When unfolded, the FlexPai phone becomes a 7.8-inch tablet with a 4:3 aspect ratio. The phone folds in half, but the exact screen size after folding was not revealed.

Meng said that in the future the phone may support 5G, as it is already equipped with Qualcomm’s Snapdragon 855 chipset that can support the new network.

Responding to criticism of the FlexPai’s low battery capacity and thick design, Meng said the company plans to “gradually make this device more advanced,” adding that the flexible display market will continue to expand.

“Interaction between information and humans, I think, should have a carrier,” Meng said. “The carrier is the screen itself … and it should have more possibilities [than a single rigid screen.]”

Apart from Royole, Chinese display companies BOE and CSOT also showed off their own flexible displays during the expo. While BOE is known as the supplier of flexible panels for Huawei’s upcoming Mate X foldable smartphone, the company declined to comment on the development of its flexible displays for that particular phone. Huawei also did not exhibit its Mate X phone during the expo.

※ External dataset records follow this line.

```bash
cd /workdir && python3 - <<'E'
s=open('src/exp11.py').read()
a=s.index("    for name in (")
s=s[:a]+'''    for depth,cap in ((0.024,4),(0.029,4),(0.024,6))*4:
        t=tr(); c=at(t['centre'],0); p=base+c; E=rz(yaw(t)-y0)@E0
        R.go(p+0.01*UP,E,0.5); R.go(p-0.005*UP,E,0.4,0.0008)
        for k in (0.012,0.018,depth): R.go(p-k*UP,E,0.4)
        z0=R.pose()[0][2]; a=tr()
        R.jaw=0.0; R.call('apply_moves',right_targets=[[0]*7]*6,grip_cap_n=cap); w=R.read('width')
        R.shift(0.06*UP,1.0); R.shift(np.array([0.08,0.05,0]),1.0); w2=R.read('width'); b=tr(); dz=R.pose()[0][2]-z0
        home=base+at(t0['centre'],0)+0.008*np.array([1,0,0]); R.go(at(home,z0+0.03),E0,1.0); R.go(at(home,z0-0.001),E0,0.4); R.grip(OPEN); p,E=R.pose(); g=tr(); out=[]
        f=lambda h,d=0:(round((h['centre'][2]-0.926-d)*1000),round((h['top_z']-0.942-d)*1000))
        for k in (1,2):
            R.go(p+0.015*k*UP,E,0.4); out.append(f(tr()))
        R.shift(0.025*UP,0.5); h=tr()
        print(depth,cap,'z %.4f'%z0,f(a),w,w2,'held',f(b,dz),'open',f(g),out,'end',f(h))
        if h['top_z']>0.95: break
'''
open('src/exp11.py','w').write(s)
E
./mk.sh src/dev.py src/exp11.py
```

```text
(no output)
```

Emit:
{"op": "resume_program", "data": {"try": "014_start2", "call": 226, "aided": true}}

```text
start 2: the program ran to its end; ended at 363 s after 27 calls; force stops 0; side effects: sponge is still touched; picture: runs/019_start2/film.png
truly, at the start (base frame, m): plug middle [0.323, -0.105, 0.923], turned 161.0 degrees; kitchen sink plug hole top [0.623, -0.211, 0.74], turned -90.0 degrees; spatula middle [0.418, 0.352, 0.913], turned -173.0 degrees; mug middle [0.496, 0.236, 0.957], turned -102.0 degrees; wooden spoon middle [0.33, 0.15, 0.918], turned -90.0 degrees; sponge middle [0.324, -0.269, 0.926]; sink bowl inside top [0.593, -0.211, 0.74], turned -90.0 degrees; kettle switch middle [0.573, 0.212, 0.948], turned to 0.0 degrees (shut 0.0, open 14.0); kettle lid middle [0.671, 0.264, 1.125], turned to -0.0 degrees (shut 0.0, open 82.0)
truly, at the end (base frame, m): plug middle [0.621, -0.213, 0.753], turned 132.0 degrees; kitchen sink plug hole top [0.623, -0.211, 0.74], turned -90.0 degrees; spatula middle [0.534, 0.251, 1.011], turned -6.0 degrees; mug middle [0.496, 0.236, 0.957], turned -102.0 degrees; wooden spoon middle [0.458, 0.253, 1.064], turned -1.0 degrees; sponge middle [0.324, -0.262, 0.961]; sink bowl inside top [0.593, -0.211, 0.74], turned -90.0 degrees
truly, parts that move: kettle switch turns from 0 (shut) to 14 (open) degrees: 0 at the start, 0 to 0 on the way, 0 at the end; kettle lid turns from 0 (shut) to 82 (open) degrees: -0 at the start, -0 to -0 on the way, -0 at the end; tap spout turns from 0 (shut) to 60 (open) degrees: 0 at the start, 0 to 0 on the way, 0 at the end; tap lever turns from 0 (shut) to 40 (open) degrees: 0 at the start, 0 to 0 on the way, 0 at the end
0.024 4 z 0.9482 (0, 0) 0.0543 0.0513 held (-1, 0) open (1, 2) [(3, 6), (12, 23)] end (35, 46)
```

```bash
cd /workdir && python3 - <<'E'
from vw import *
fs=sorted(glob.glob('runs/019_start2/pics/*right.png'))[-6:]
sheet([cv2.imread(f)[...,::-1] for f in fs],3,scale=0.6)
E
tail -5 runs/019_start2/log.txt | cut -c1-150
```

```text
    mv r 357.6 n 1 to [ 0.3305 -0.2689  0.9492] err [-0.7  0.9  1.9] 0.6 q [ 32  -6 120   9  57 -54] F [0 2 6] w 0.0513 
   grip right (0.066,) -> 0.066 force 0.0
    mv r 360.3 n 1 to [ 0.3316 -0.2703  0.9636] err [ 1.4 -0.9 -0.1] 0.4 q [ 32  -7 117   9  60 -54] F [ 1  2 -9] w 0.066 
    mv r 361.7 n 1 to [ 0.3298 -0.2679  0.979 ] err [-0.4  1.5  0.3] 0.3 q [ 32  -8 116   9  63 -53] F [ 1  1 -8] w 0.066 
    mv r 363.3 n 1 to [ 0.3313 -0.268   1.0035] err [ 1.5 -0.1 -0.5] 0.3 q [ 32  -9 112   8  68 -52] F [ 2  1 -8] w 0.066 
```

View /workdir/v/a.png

Unlike Samsung, which will roll out its first foldable phone Galaxy Fold in the U.S. market from April 26, Huawei has yet to release a specific launch date for its foldable phone.

A host of other electronics and tech companies took part in the three-day CITE event, hosted by China’s Ministry of Industry and Information Technology and the People’s Government of Shenzhen Municipality, ending Thursday last week.

Other well-known participants included China’s TCL, Haier, Skyworth and Hisense. Among the smaller firms were AI translator developer Babel Technology and VR games and public security system maker Tsinghua Tongfang.